Cahaya dari Bunga Mata Kucing
Karya Muhalbir
1. Lembah Sore dan Warna Cahaya yang Tidak Biasa
Lembah Sore adalah sebuah desa kecil di kaki bukit yang setiap senja selalu diselimuti warna jingga keemasan. Di sana, suara jangkrik menyatu dengan desir angin sawah, dan aroma tanah basah berpadu dengan wangi bunga liar. Di ujung lembah itu, berdiri rumah panggung sederhana milik Sinta, seorang gadis berusia dua puluh tahun yang mewarisi cinta pada tanaman dari mendiang ayahnya, Pak Ranu, seorang guru biologi dan peramu tumbuhan.
Sejak kecil, Sinta sudah terbiasa mendengar ayahnya berbicara lembut di antara barisan tanaman, seolah bunga dan daun adalah murid-murid yang juga perlu diajari cara hidup. Namun dari semua bunga di halaman rumahnya, ada satu yang paling istimewa---bunga kecil berkelopak biru lembayung yang bersinar lembut di malam hari. Orang-orang desa menamainya Bunga Mata Kucing, sebab pancaran cahayanya menyerupai mata kucing yang memantulkan sinar bulan.
Ayahnya pernah berkata:
"Sinta, bunga ini tidak hanya indah. Ia bisa merasakan kesedihan manusia.
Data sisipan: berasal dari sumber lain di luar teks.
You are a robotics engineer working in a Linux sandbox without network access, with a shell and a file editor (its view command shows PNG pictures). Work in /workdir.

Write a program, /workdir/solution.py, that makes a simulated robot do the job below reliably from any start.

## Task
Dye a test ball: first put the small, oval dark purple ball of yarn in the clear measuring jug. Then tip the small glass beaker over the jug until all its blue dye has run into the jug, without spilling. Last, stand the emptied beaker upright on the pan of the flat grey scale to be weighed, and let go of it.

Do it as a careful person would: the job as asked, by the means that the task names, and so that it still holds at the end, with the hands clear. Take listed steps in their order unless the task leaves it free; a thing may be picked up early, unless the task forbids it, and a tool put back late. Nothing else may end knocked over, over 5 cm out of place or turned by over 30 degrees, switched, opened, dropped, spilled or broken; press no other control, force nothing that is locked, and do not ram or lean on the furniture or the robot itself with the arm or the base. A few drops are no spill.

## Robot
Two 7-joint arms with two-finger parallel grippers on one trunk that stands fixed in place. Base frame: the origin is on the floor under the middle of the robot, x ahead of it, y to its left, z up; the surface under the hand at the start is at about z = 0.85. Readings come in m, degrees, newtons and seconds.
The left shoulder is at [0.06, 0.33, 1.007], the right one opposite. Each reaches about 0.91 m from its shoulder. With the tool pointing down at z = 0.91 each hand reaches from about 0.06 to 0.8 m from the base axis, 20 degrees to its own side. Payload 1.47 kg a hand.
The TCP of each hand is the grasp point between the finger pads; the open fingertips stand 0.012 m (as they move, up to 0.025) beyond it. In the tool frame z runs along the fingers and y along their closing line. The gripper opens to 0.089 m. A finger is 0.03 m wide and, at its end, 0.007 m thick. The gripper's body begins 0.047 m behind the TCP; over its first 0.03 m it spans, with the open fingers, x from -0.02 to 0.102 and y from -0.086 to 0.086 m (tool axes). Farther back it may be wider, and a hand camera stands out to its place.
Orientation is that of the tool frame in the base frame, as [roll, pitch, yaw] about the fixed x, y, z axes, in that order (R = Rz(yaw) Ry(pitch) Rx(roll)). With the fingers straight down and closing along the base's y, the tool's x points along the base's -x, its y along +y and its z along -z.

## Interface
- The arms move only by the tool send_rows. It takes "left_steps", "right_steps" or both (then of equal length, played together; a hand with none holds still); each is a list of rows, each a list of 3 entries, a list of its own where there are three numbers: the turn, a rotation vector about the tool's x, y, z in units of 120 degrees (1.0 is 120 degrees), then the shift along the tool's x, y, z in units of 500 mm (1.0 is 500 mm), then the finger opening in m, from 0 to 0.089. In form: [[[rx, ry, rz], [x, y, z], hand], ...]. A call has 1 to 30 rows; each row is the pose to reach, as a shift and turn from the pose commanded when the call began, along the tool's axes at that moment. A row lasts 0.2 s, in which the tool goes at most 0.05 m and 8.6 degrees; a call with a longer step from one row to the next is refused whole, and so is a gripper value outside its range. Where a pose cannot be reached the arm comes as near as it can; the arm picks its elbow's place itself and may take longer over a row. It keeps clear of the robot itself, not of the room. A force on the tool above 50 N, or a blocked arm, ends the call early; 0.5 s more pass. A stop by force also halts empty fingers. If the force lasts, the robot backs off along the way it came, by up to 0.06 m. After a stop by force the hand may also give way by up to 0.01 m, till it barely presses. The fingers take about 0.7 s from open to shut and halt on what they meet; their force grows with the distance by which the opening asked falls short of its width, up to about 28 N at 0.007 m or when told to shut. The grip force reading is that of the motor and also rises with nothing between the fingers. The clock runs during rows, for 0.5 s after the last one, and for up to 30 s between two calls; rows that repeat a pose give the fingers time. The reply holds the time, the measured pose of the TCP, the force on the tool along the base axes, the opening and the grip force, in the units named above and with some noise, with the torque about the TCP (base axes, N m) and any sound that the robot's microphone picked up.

Jika dirawat dengan kasih, ia akan memancarkan cahaya yang mampu menenangkan hati siapa pun yang memandangnya."
Kala itu Sinta hanya tersenyum polos. Ia belum mengerti betapa dalam makna kata-kata itu.
Setelah ayahnya meninggal tiga tahun kemudian karena sakit paru-paru, Sinta tetap merawat bunga itu. Di sela kesibukannya membantu ibunya membuat jamu, ia selalu memastikan kelopak bunga Mata Kucing tidak layu. Bunga itu tumbuh di dalam pot tanah liat, di bawah sinar matahari pagi dan embun yang jernih.
Desa mereka jauh dari hiruk pikuk kota. Namun di bawah langit cerah, kabar tentang "bunga yang bercahaya di malam hari" mulai menarik perhatian. Orang-orang yang datang ke pasar desa sering menanyakan bunga itu---sebagian ingin membelinya, sebagian hanya ingin melihatnya. Tapi Sinta tidak pernah menjualnya.
"Ayah berpesan, bunga ini harus dijaga sampai dunia benar-benar siap memahami artinya," ujarnya lembut.
Ibunya, Bu Ratmi, tersenyum samar setiap kali mendengar Sinta berkata begitu. "Ayahmu memang suka bicara seperti ilmuwan yang puitis," katanya. Tapi di balik senyumnya, tersimpan kesedihan: penyakit yang dideritanya semakin parah. Sejak beberapa bulan terakhir, ia sering batuk disertai demam dan nyeri dada. Obat dari puskesmas hanya memberi sedikit kelegaan.
Suatu malam, saat hujan turun pelan, Sinta mendapati ibunya terbaring lemah. Ia menangis dalam diam di samping bunga Mata Kucing yang berkilau lembut di jendela. Cahaya bunga itu seperti bergetar mengikuti degup hatinya yang cemas.
"Tolong, Bunga... seperti kata Ayah, sembuhkanlah yang kucintai..." bisiknya.